The report cites two major reasons, the first of which is some simple math. Capital estimates Europe’s potential economic growth rate at around 1% a year versus almost 2% for the U.S. That means it would take just far less bad news to sink the European economy into recession than it would to hurt the American economy.

The second problem for Europe is it imports far greater quantities of commodities than does the U.S.

Germany, Europe’s largest economy, is heavily reliant on imports of Russian energy, for instance. It buys approximate one fourth of its oil from Russia and two fifths of its natural gas.

The recent sanctions on Russia is steadily making things hard for Europeans. That’s because many countries are now boycotting purchasing Russian energy, which in turn has sent oil and natural gas prices sky high compared to a year ago.

A barrel of Brent crude recently fetched $101 versus $66 this time last year, according to data collated by TradingEconomics. Likewise, European natural gas recently cost 90 euros ($96) a kilowatt hour, versus 22 euros in late April 2021.

Soaring food prices, many of which are imported into the EU, are adding to the inflation crunch.

Those increased costs are biting into consumer wallets and corporate budgets. The Capital report explains its predicted fallout as follows:

  • “This squeeze in real [inflation-adjusted] incomes is a key reason why our Europe team thinks the euro-zone could record small quarterly falls in GDP in the first three quarters of this year.”

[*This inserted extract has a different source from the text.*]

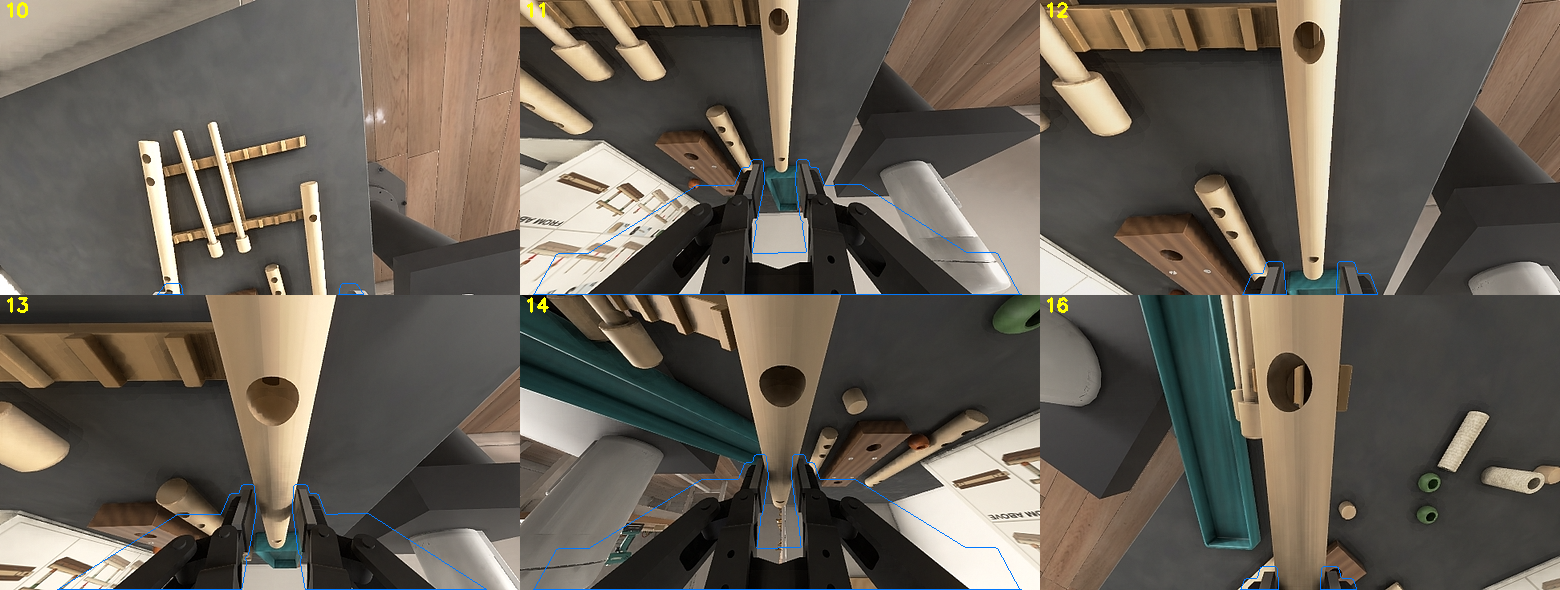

A recession is often defined as two back-to-back quarters of declining GDP. Three quarters would mean a long and lingering recession. The good news here is that Capital points to “small quarterly falls,” which would likely indicate Europe suffers a shallow recession rather than a deep one that hit the world at the beginning of the COVID-19 pandemic.

But perhaps the most insightful part of the Capital analysis is not whether there is a recession or not, but rather that the global economy is likely to grow far more slowly than many experts forecast. The report explains the matter as follows:

  • “The difference between an economy seeing minascule contraction for two successive quarters, and therefore fulfilling one definition of recession, and flatlining for two successive quarters, and therefore escaping recession, is negligible.
  • “The more important point is that, with or without a recession, the performance of the world’s major economies is likely to be weaker than most currently anticipate.”

In other words, anyone counting on growth to boost their stock portfolio might be disappointed in short order.